Şamil Yarbay, 21-22-23 Ağustos günlerini hummalı bir hazırlıkla geçirmişti. O, bu harekâtı başlatacak öncü birliklerinin komutanıydı. Şamil Yarbay Şah-Fırat operasyonunda tank ve zırhlı muharebe araçlarla (ZMA) yaşadığı sıkıntıları unutmamıştı. Sırf bu nedenle Fırat Kalkanı’na katılacak bütün zırhlı unsurların muharip imkân ve kabiliyetleri istediği seviyeye çıkartmak için üç gün üç gece boyunca uyumadan, dinlenmeden uğraşıp durdu. Yanında da artık alaylı diye tarif edilen iki uzman çavuş vardı. Hasan ve Feyzullah uzmanlar. Son teknik bakımlar, ikmaller, silah atışları, sıfırlamalar, ayarlar, günler geceler boyu sürdü.
BİRGÜN: CEVAP ARANIYOR
Başkan, parti lideri olacağı için partisinin vekil listesini kendisi belirleyecek. Peki, bu vekiller Başkan ve ekibini denetleyecek güven ve cesareti nereden alacaklar?
Başkanlık sistemini içeren Anayasa değişikliği referandumuna sayılı günler kaldı. Ancak ülkenin siyasal rejimini altüst edecek bu değişikliğin doğuracağı sonuçların tam olarak kestirilememesi ve AKP iktidarının, sisteme ilişkin yöneltilen sorulara teorik düzlemde de olsa tatmin edici yanıtlar verememesi ortaya muğlak bir tablo çıkarıyor. Özellikle iktidar cephesinin 18 maddelik değişikliği bir ‘denge sistemi’ olarak lanse etmekte zorlandığı göze çarpıyor.

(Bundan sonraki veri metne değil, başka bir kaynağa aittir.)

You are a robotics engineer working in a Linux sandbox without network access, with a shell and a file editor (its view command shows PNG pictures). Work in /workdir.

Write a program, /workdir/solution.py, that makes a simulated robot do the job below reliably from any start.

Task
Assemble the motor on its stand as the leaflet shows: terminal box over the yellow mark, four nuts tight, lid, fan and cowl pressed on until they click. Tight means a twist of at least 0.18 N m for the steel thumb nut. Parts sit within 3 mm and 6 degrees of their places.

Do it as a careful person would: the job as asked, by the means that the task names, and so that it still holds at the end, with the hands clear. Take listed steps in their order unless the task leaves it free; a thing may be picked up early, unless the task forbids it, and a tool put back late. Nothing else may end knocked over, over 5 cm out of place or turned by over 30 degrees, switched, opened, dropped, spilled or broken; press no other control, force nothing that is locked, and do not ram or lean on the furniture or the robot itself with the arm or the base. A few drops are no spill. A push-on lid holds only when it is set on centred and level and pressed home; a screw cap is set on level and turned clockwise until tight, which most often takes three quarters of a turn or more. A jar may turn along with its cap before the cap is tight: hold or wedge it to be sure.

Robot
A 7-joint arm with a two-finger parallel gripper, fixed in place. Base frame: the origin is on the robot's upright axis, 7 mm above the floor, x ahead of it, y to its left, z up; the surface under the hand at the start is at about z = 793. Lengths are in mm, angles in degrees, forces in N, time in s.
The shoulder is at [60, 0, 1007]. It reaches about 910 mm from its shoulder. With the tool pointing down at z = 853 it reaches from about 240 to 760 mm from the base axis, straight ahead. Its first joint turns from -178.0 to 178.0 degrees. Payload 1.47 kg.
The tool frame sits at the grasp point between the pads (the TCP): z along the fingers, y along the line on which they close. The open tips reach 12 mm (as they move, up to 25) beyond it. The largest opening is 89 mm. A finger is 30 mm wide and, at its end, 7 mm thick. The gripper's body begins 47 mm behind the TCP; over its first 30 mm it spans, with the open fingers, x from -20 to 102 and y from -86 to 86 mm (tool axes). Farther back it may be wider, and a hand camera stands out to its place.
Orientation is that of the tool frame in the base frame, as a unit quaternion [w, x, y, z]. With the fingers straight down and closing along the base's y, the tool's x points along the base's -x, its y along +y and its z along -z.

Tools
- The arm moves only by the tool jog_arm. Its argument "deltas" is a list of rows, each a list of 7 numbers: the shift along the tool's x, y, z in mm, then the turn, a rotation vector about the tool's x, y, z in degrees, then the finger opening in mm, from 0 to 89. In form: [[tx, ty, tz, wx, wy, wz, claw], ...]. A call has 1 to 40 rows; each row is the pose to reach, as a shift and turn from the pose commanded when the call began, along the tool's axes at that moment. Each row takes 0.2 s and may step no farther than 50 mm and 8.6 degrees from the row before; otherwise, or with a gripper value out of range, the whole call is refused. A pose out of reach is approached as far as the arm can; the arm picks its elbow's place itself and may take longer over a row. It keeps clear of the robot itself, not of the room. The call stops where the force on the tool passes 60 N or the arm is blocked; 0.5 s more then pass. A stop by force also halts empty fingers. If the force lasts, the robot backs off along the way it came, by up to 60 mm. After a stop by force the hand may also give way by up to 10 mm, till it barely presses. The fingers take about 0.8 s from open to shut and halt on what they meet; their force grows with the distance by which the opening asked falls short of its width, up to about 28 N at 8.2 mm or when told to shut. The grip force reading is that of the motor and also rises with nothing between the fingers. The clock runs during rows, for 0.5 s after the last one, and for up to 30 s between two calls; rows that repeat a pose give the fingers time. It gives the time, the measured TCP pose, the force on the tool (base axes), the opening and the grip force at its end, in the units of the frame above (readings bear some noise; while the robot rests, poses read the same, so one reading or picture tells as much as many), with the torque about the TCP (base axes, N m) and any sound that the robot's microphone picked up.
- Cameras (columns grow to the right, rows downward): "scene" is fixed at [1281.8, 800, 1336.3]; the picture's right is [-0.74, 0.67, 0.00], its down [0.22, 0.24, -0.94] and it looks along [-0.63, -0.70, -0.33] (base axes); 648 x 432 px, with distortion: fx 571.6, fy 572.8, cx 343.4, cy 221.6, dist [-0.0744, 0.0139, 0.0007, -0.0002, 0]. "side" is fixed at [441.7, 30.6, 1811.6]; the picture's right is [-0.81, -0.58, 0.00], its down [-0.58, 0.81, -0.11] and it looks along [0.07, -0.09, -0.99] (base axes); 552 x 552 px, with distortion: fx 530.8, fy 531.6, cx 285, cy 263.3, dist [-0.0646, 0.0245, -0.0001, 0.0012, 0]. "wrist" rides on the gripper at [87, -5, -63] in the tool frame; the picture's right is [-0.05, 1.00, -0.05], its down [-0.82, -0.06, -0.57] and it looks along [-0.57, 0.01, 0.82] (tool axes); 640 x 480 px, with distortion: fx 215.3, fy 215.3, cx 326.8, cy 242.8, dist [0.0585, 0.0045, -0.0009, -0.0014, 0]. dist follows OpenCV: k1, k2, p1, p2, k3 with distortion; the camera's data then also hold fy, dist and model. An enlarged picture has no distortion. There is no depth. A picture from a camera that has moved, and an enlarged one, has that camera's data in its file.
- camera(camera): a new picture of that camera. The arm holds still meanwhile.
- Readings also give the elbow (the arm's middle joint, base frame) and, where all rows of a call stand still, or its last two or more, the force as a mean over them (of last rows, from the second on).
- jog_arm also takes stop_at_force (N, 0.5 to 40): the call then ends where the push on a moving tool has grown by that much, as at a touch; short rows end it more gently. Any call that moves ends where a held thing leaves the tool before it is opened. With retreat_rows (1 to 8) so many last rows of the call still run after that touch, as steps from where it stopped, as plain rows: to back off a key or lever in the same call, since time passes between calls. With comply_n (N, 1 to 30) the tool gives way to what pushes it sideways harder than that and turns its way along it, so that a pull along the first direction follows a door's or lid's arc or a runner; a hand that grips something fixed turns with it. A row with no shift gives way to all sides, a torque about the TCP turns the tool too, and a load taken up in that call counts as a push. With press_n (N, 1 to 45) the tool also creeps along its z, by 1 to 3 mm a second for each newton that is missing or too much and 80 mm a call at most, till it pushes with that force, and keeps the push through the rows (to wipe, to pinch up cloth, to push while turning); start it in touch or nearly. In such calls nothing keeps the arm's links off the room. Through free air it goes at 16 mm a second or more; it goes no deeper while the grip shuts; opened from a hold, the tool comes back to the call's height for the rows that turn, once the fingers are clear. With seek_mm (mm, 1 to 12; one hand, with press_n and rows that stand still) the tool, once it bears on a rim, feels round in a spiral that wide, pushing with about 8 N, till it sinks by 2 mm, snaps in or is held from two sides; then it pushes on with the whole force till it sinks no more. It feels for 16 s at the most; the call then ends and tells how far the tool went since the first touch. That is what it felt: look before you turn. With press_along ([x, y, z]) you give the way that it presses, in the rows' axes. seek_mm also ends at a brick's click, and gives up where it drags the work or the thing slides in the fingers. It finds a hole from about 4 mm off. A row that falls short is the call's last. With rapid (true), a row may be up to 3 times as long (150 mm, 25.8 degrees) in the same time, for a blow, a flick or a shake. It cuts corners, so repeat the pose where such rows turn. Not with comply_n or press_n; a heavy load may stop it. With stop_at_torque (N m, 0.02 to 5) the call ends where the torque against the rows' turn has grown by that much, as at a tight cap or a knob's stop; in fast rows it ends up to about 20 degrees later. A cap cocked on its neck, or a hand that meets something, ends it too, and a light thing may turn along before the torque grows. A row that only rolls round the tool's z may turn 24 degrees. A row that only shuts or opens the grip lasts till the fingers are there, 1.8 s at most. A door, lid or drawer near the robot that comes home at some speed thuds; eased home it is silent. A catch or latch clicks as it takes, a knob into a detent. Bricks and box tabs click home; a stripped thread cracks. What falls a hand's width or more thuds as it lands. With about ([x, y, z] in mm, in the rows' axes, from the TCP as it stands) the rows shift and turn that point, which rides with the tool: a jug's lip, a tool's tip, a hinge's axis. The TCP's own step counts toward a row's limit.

AKP iktidarı ve Cumhurbaşkanı Erdoğan, sunulan sistemde Başkan’ın Meclis tarafından denetleneceğini, gerekirse görevden alınabileceğini ve yargılanabileceğini söylüyor. Ancak önerilen sistem, Başkanlık yetkileri verilen Cumhurbaşkanı’nın partili olmasına olanak tanıdığından ve Meclis seçimleri ile Başkanlık seçimlerinin aynı gün yapılmasında bir sakınca görmediğinden; parlamentonun bağımsız gücünü ve dolayısıyla da denetleme yetkisini zedeliyor.